Schianto mortale, al vaglio due testimonianze: si rafforza l’ipotesi del malore. “Viaggiava a zigzag”

E un altro testimone scrive sui social: l’ho visto procedere contromano

Le auto coinvolte nell'incidente

Le auto coinvolte nell'incidente.

Perugia, 25 febbraio 2024 – Ci sono due testimonianze, una già raccolta dalla polizia locale, l’altra che rimbalza sui social ma che potrebbe essere formalizzata a breve, utili a fare luce sull’incidente che, venerdì pomeriggio, è costato la vita a Francesco Migliorati, 40 anni di Pianello, e Antonino Giallombardo, 75 anni di origini palermitane, residente a Ponte San Giovanni.

Il primo testimone avrebbe raccontato di aver visto l’auto guidata da Giallombardo pochi chilometri prima dell’impatto, viaggiava a ziga zag al centro della carreggiata.

Il secondo presunto testimone, invece, sostiene di aver visto un’auto corrispondente a quella del 75enne che, nei pressi di Scritto, una manciata di chilometri più verso Gubbio, viaggiava completamente contromano.

Racconti che potrebbero rafforzare quanto i rilievi della polizia locale hanno permesso di ricostruire, ovvero che l’auto guidata da Giallombardo abbia invaso la corsia opposta centrando la vettura sulla quale viaggiava Migliorati.

Un impatto così violento e "diretto" da scaraventare il secondo mezzo nel campo adiacente. Ma proprio la traiettoria dell’auto fa ipotizzare che il conducente possa essersi sentito male e che, evidentemente, se accertate le testimonianze, non sia stato nella possibilità di fermarsi, o che si trovasse al volante in stato alterazione. Una circostanza, quella del malore, che potrà eventualmente chiarire l’autopsia se la Procura della Repubblica di Perugia lo ritenesse necessaria una volta acquisita l’informativa della polizia locale.

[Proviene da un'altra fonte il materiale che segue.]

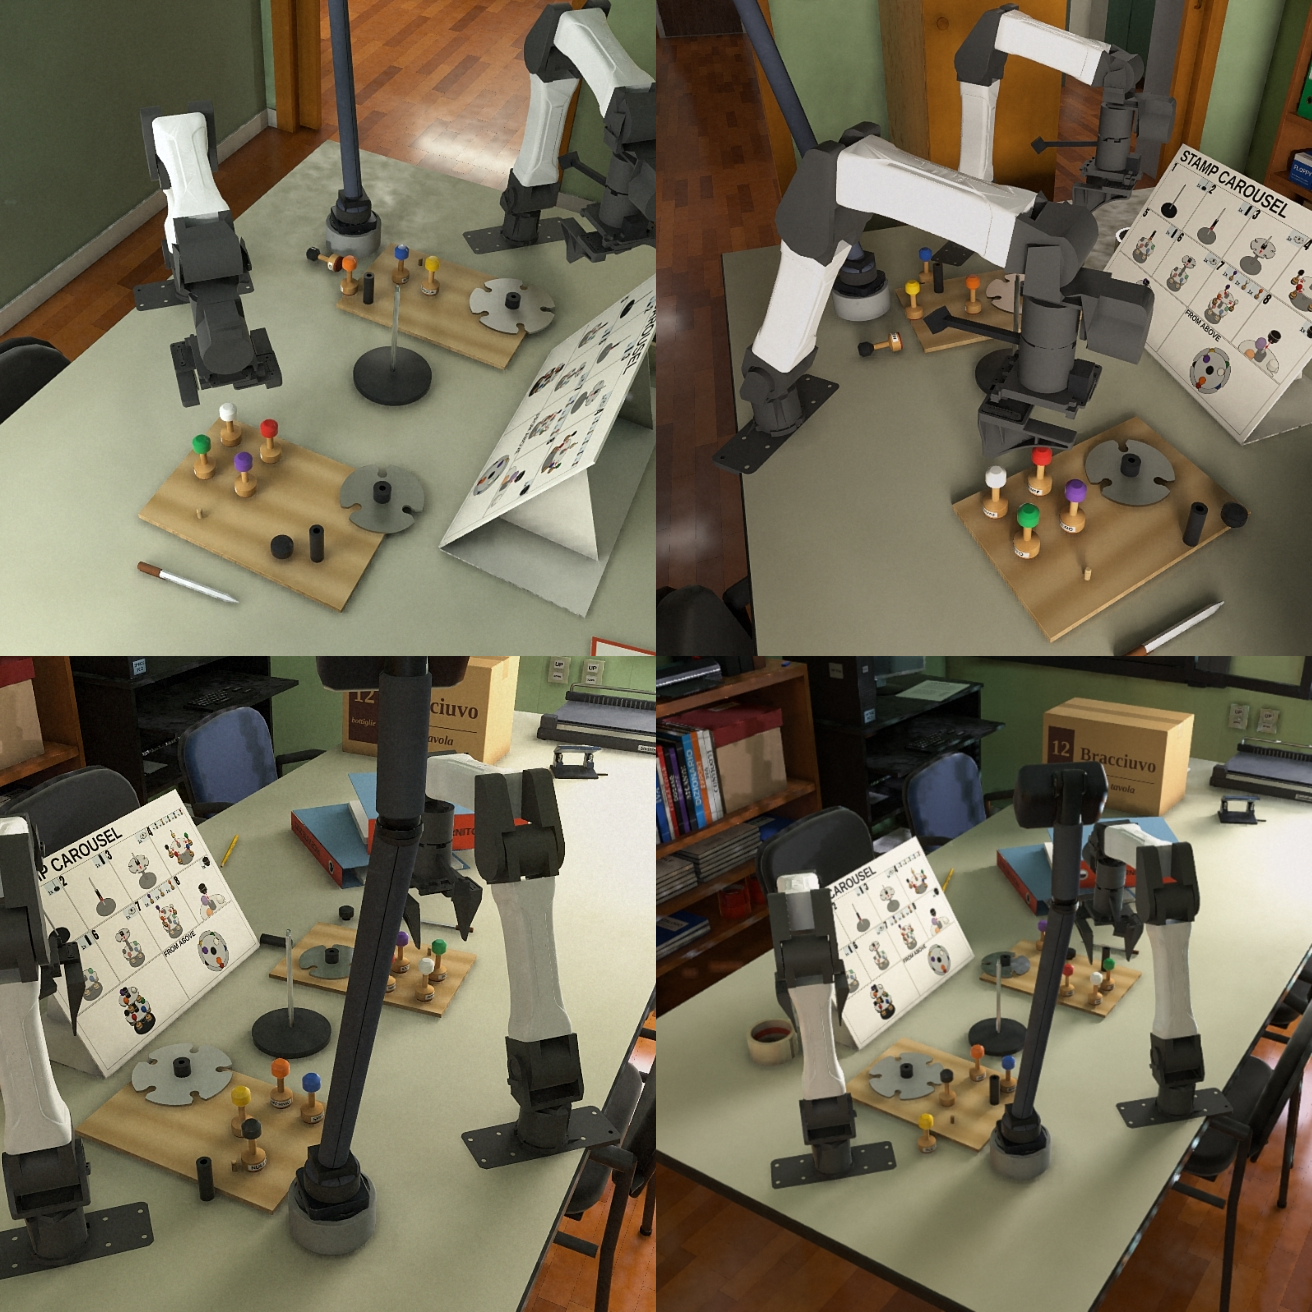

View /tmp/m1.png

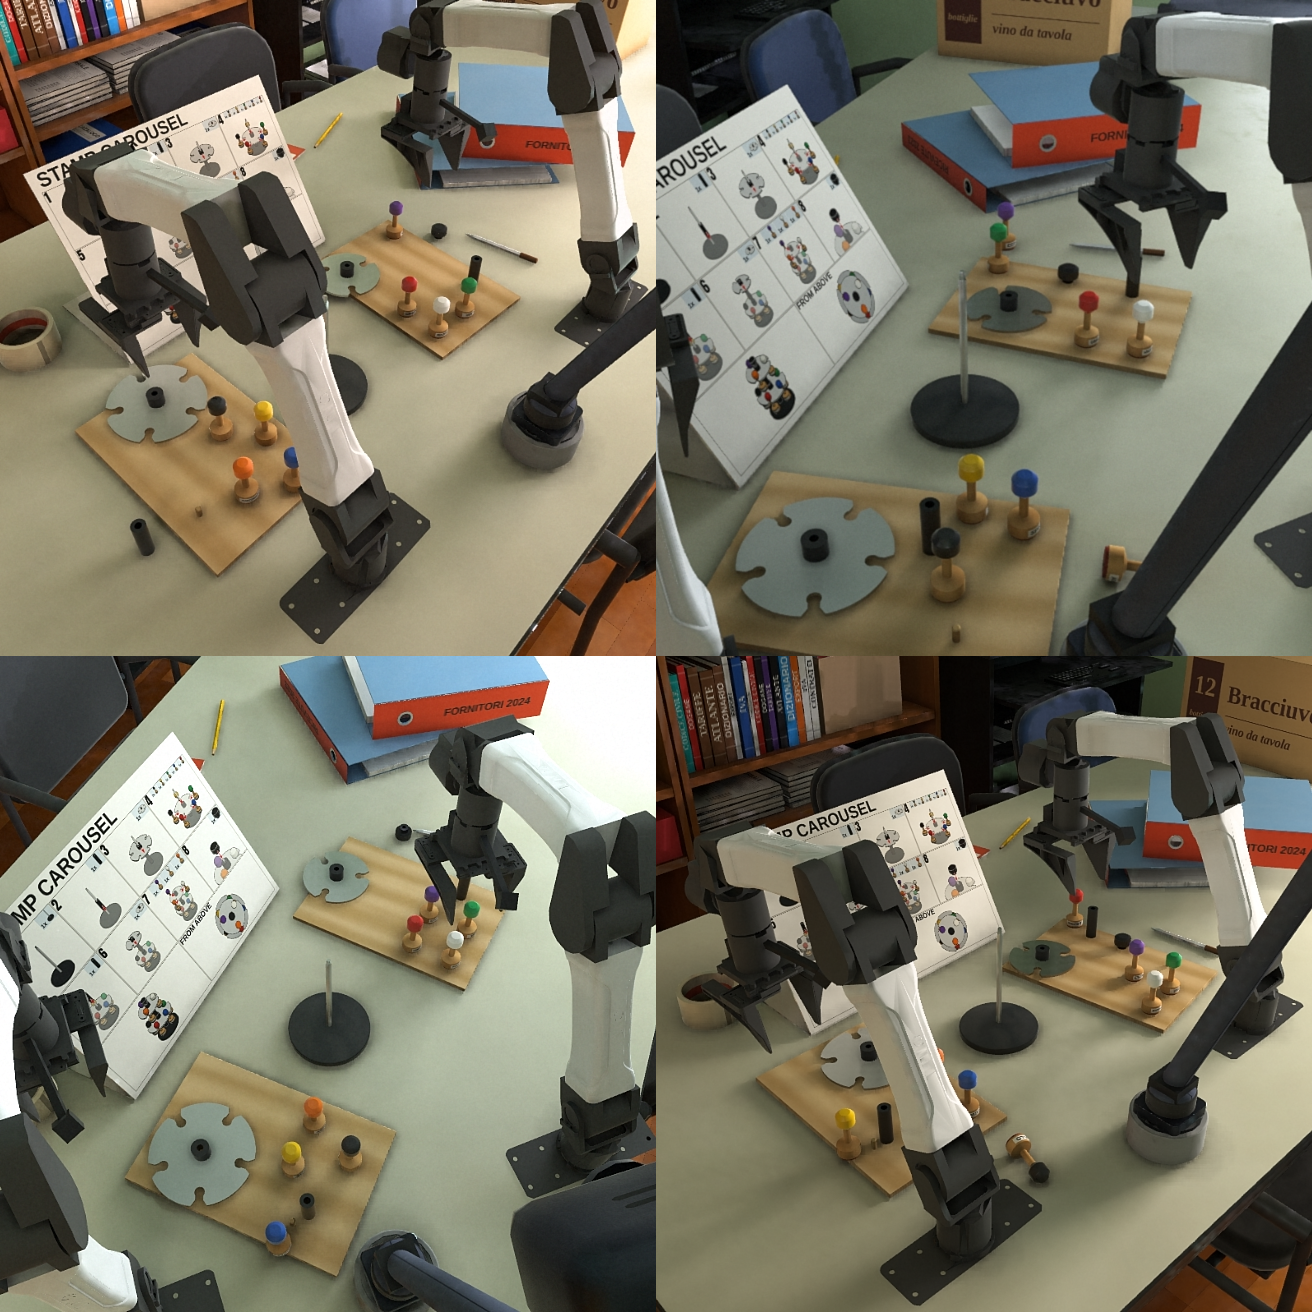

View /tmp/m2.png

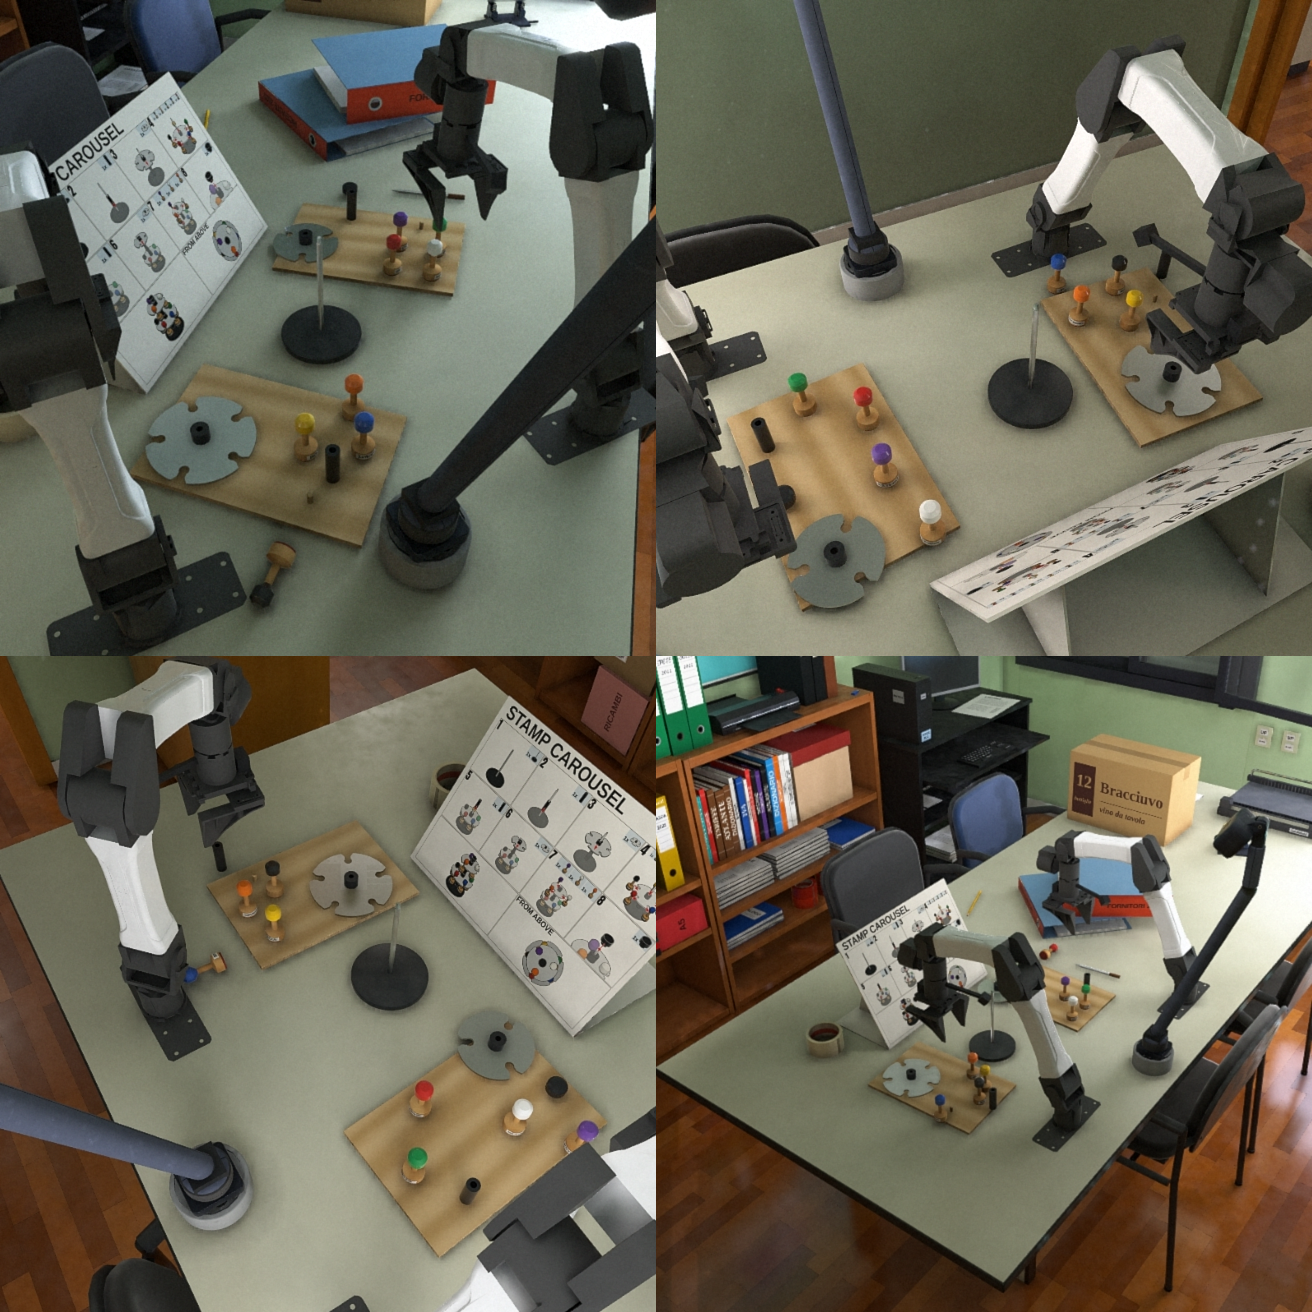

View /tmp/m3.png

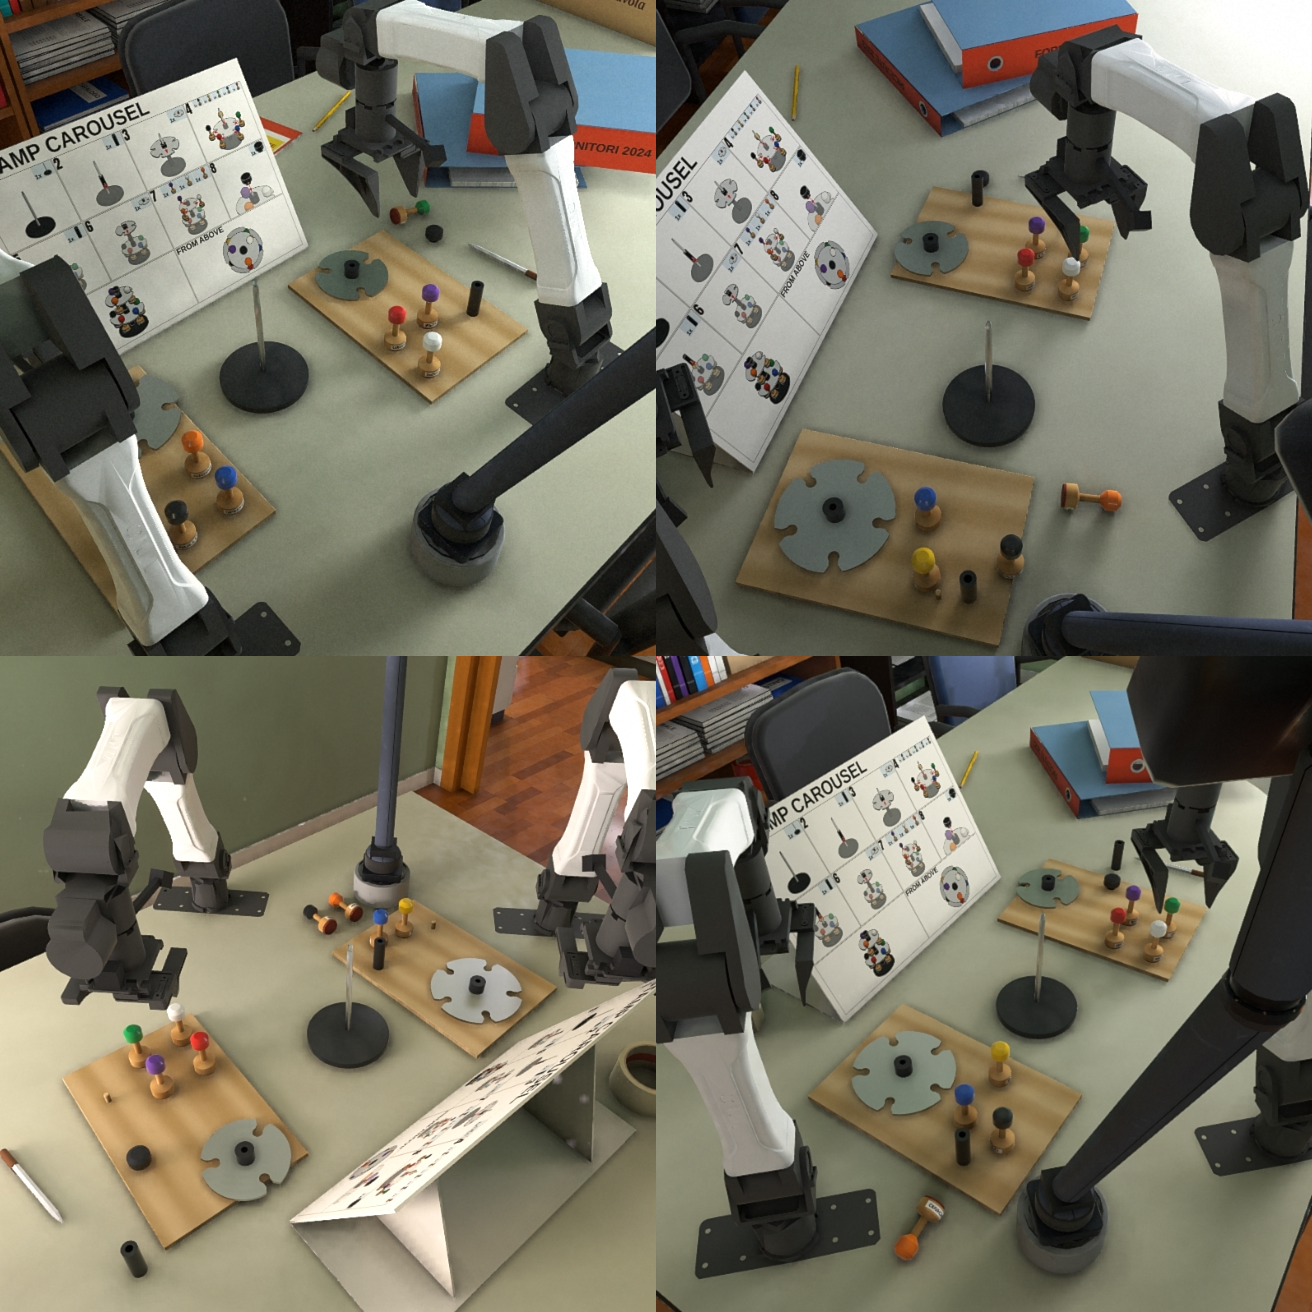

I due automobilisti sono morti praticamente sul colpo. Giallombardo è stato estratto già deceduto dall’abitacolo della sua auto, mentre Francesco Migliorati è morto mentre veniva soccorso. Tre vittime e quattro feriti nell’arco di cinque giorni, è il bilancio drammatico che le strade di Perugia consegnano alle fredde statistiche. Domenica pomeriggio, infatti, si era verificato un altro incidente mortale lungo via della Molinella, a Ponte Felcino, non troppo lontano dal luogo di questo’ultimo sinistro. Ancora una volta lungo la viabilità interna, in due strade la cui pericolosità è stata spesso e volentieri al centro di proteste e di polemiche da parte, in particolare, di chi in quelle aree vive o lavora.